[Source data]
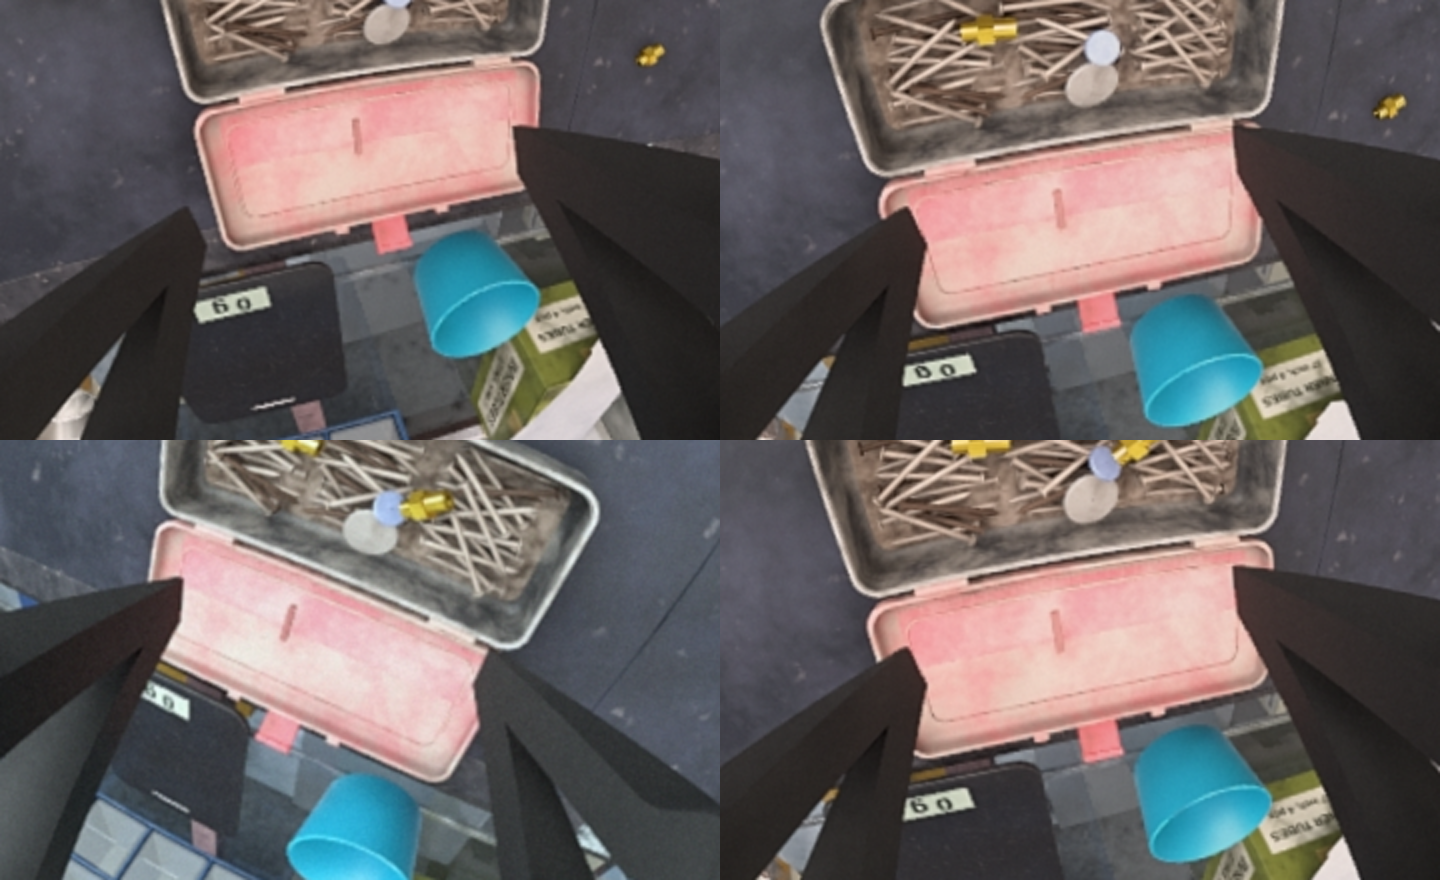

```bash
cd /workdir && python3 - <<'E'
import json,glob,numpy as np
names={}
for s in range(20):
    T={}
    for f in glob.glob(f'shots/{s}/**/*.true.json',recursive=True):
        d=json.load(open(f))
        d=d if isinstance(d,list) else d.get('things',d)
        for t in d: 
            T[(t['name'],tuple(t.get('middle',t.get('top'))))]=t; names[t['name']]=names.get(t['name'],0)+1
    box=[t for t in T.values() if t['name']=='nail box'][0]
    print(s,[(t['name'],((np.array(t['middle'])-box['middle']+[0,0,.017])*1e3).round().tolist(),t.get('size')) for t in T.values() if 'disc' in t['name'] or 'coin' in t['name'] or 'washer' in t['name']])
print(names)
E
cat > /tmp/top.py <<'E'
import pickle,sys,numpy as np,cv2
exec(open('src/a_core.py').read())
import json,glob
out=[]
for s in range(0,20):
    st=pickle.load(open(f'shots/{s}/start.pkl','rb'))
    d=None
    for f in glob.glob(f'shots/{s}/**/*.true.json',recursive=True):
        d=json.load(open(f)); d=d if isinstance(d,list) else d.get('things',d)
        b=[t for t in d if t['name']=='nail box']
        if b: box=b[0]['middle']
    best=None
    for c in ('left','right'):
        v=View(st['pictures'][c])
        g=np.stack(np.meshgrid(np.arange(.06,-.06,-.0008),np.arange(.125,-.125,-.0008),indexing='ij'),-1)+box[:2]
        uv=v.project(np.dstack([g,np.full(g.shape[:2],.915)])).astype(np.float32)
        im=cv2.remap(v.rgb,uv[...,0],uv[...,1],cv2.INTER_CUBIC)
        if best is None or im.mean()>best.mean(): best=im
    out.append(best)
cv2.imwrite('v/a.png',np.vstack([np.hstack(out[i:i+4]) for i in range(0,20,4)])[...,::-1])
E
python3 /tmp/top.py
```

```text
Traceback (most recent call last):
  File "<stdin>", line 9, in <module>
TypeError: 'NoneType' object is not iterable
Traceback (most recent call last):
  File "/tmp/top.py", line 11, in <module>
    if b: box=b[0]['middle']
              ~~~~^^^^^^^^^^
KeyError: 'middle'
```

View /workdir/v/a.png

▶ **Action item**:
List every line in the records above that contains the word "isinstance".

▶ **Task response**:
        d=d if isinstance(d,list) else d.get('things',d)
        d=json.load(open(f)); d=d if isinstance(d,list) else d.get('things',d)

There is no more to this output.